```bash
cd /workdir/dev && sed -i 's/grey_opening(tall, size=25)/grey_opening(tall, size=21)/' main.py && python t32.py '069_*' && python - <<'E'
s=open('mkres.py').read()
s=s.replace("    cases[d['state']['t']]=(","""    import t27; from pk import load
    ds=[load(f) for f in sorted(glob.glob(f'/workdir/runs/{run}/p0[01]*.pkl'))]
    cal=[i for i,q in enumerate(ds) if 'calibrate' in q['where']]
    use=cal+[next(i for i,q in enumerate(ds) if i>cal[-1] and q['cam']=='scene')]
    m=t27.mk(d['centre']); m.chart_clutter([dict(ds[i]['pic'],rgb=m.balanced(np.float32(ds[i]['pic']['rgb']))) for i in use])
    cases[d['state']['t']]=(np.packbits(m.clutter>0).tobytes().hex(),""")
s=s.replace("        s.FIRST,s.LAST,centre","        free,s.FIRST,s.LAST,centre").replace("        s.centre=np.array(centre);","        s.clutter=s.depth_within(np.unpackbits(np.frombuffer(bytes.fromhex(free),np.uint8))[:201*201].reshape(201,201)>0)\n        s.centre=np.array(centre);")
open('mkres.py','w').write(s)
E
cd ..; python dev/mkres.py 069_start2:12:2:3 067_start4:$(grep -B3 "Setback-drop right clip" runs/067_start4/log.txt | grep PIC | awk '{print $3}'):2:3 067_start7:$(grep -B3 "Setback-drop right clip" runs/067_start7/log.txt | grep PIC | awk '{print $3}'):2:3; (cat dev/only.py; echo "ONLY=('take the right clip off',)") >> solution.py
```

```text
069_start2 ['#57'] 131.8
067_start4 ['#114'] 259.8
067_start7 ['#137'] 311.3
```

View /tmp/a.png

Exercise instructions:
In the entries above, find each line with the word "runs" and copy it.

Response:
    ds=[load(f) for f in sorted(glob.glob(f'/workdir/runs/{run}/p0[01]*.pkl'))]
cd ..; python dev/mkres.py 069_start2:12:2:3 067_start4:$(grep -B3 "Setback-drop right clip" runs/067_start4/log.txt | grep PIC | awk '{print $3}'):2:3 067_start7:$(grep -B3 "Setback-drop right clip" runs/067_start7/log.txt | grep PIC | awk '{print $3}'):2:3; (cat dev/only.py; echo "ONLY=('take the right clip off',)") >> solution.py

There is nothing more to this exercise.